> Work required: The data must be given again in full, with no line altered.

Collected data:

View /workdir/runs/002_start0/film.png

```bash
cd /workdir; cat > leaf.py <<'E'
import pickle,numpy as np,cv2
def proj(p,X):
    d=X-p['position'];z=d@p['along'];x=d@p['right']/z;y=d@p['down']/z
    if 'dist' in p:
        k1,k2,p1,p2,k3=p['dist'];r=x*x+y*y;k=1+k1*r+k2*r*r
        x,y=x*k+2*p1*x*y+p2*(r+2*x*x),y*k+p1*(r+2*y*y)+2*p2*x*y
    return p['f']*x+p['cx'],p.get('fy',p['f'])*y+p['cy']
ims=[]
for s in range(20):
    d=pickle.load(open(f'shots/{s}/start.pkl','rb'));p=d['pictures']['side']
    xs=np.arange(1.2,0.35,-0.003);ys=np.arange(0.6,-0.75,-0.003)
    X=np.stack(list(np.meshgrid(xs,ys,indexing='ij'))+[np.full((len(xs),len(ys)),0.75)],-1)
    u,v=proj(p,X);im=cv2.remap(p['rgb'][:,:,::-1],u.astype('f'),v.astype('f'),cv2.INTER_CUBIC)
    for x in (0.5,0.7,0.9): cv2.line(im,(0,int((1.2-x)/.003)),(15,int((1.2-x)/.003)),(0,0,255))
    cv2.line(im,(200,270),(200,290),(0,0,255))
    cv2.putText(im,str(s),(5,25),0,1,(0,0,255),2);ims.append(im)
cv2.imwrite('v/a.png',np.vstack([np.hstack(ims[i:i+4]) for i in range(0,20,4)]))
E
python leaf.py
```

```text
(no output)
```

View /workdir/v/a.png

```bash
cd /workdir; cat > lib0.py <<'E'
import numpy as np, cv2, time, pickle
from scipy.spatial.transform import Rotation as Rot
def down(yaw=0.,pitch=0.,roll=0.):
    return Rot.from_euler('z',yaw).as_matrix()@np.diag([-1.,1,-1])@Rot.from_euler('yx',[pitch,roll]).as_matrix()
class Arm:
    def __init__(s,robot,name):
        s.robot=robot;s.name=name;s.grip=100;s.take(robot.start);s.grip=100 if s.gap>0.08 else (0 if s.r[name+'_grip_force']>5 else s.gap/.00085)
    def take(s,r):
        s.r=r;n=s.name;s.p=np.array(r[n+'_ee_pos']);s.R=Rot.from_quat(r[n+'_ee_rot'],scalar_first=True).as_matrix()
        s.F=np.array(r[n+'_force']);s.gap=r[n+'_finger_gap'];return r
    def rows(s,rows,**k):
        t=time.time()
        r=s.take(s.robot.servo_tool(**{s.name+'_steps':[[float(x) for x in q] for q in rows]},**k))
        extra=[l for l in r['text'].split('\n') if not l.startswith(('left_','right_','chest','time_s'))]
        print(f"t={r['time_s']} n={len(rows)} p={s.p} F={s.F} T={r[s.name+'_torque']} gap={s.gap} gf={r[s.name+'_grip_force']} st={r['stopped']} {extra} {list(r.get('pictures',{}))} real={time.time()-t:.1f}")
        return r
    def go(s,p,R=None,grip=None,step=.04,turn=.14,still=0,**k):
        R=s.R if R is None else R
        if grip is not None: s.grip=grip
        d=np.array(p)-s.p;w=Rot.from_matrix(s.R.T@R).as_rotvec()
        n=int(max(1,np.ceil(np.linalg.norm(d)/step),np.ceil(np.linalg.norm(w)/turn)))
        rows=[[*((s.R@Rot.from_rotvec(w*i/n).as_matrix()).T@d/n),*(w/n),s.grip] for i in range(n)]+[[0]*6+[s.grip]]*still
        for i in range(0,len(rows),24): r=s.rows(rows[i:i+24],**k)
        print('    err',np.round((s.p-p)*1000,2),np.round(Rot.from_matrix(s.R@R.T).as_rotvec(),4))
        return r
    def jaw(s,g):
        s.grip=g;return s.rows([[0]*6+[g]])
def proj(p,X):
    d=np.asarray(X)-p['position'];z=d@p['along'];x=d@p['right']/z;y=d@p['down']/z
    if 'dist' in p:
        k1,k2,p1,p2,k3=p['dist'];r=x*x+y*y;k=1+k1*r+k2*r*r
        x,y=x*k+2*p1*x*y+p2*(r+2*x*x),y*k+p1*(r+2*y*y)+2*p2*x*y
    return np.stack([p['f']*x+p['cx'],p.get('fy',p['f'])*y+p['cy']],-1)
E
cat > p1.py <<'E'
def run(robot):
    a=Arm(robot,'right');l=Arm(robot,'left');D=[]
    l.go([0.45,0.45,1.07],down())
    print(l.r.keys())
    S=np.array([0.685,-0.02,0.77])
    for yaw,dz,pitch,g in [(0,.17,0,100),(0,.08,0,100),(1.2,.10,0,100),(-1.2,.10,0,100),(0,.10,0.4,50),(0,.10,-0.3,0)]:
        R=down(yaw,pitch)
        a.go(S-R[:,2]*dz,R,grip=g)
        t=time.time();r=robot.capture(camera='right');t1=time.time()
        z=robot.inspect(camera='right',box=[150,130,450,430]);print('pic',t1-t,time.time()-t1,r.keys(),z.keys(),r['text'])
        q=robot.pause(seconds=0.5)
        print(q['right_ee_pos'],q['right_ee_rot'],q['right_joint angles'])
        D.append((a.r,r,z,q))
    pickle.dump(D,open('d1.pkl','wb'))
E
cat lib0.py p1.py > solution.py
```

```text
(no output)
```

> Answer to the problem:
View /workdir/runs/002_start0/film.png

```bash
cd /workdir; cat > leaf.py <<'E'
import pickle,numpy as np,cv2
def proj(p,X):
    d=X-p['position'];z=d@p['along'];x=d@p['right']/z;y=d@p['down']/z
    if 'dist' in p:
        k1,k2,p1,p2,k3=p['dist'];r=x*x+y*y;k=1+k1*r+k2*r*r
        x,y=x*k+2*p1*x*y+p2*(r+2*x*x),y*k+p1*(r+2*y*y)+2*p2*x*y
    return p['f']*x+p['cx'],p.get('fy',p['f'])*y+p['cy']
ims=[]
for s in range(20):
    d=pickle.load(open(f'shots/{s}/start.pkl','rb'));p=d['pictures']['side']
    xs=np.arange(1.2,0.35,-0.003);ys=np.arange(0.6,-0.75,-0.003)
    X=np.stack(list(np.meshgrid(xs,ys,indexing='ij'))+[np.full((len(xs),len(ys)),0.75)],-1)
    u,v=proj(p,X);im=cv2.remap(p['rgb'][:,:,::-1],u.astype('f'),v.astype('f'),cv2.INTER_CUBIC)
    for x in (0.5,0.7,0.9): cv2.line(im,(0,int((1.2-x)/.003)),(15,int((1.2-x)/.003)),(0,0,255))
    cv2.line(im,(200,270),(200,290),(0,0,255))
    cv2.putText(im,str(s),(5,25),0,1,(0,0,255),2);ims.append(im)
cv2.imwrite('v/a.png',np.vstack([np.hstack(ims[i:i+4]) for i in range(0,20,4)]))
E
python leaf.py
```

```text
(no output)
```

View /workdir/v/a.png

```bash
cd /workdir; cat > lib0.py <<'E'
import numpy as np, cv2, time, pickle
from scipy.spatial.transform import Rotation as Rot
def down(yaw=0.,pitch=0.,roll=0.):
    return Rot.from_euler('z',yaw).as_matrix()@np.diag([-1.,1,-1])@Rot.from_euler('yx',[pitch,roll]).as_matrix()
class Arm:
    def __init__(s,robot,name):
        s.robot=robot;s.name=name;s.grip=100;s.take(robot.start);s.grip=100 if s.gap>0.08 else (0 if s.r[name+'_grip_force']>5 else s.gap/.00085)
    def take(s,r):
        s.r=r;n=s.name;s.p=np.array(r[n+'_ee_pos']);s.R=Rot.from_quat(r[n+'_ee_rot'],scalar_first=True).as_matrix()
        s.F=np.array(r[n+'_force']);s.gap=r[n+'_finger_gap'];return r
    def rows(s,rows,**k):
        t=time.time()
        r=s.take(s.robot.servo_tool(**{s.name+'_steps':[[float(x) for x in q] for q in rows]},**k))
        extra=[l for l in r['text'].split('\n') if not l.startswith(('left_','right_','chest','time_s'))]
        print(f"t={r['time_s']} n={len(rows)} p={s.p} F={s.F} T={r[s.name+'_torque']} gap={s.gap} gf={r[s.name+'_grip_force']} st={r['stopped']} {extra} {list(r.get('pictures',{}))} real={time.time()-t:.1f}")
        return r
    def go(s,p,R=None,grip=None,step=.04,turn=.14,still=0,**k):
        R=s.R if R is None else R
        if grip is not None: s.grip=grip
        d=np.array(p)-s.p;w=Rot.from_matrix(s.R.T@R).as_rotvec()
        n=int(max(1,np.ceil(np.linalg.norm(d)/step),np.ceil(np.linalg.norm(w)/turn)))
        rows=[[*((s.R@Rot.from_rotvec(w*i/n).as_matrix()).T@d/n),*(w/n),s.grip] for i in range(n)]+[[0]*6+[s.grip]]*still
        for i in range(0,len(rows),24): r=s.rows(rows[i:i+24],**k)
        print('    err',np.round((s.p-p)*1000,2),np.round(Rot.from_matrix(s.R@R.T).as_rotvec(),4))
        return r
    def jaw(s,g):
        s.grip=g;return s.rows([[0]*6+[g]])
def proj(p,X):
    d=np.asarray(X)-p['position'];z=d@p['along'];x=d@p['right']/z;y=d@p['down']/z
    if 'dist' in p:
        k1,k2,p1,p2,k3=p['dist'];r=x*x+y*y;k=1+k1*r+k2*r*r
        x,y=x*k+2*p1*x*y+p2*(r+2*x*x),y*k+p1*(r+2*y*y)+2*p2*x*y
    return np.stack([p['f']*x+p['cx'],p.get('fy',p['f'])*y+p['cy']],-1)
E
cat > p1.py <<'E'
def run(robot):
    a=Arm(robot,'right');l=Arm(robot,'left');D=[]
    l.go([0.45,0.45,1.07],down())
    print(l.r.keys())
    S=np.array([0.685,-0.02,0.77])
    for yaw,dz,pitch,g in [(0,.17,0,100),(0,.08,0,100),(1.2,.10,0,100),(-1.2,.10,0,100),(0,.10,0.4,50),(0,.10,-0.3,0)]:
        R=down(yaw,pitch)
        a.go(S-R[:,2]*dz,R,grip=g)
        t=time.time();r=robot.capture(camera='right');t1=time.time()
        z=robot.inspect(camera='right',box=[150,130,450,430]);print('pic',t1-t,time.time()-t1,r.keys(),z.keys(),r['text'])
        q=robot.pause(seconds=0.5)
        print(q['right_ee_pos'],q['right_ee_rot'],q['right_joint angles'])
        D.append((a.r,r,z,q))
    pickle.dump(D,open('d1.pkl','wb'))
E
cat lib0.py p1.py > solution.py
```

```text
(no output)
```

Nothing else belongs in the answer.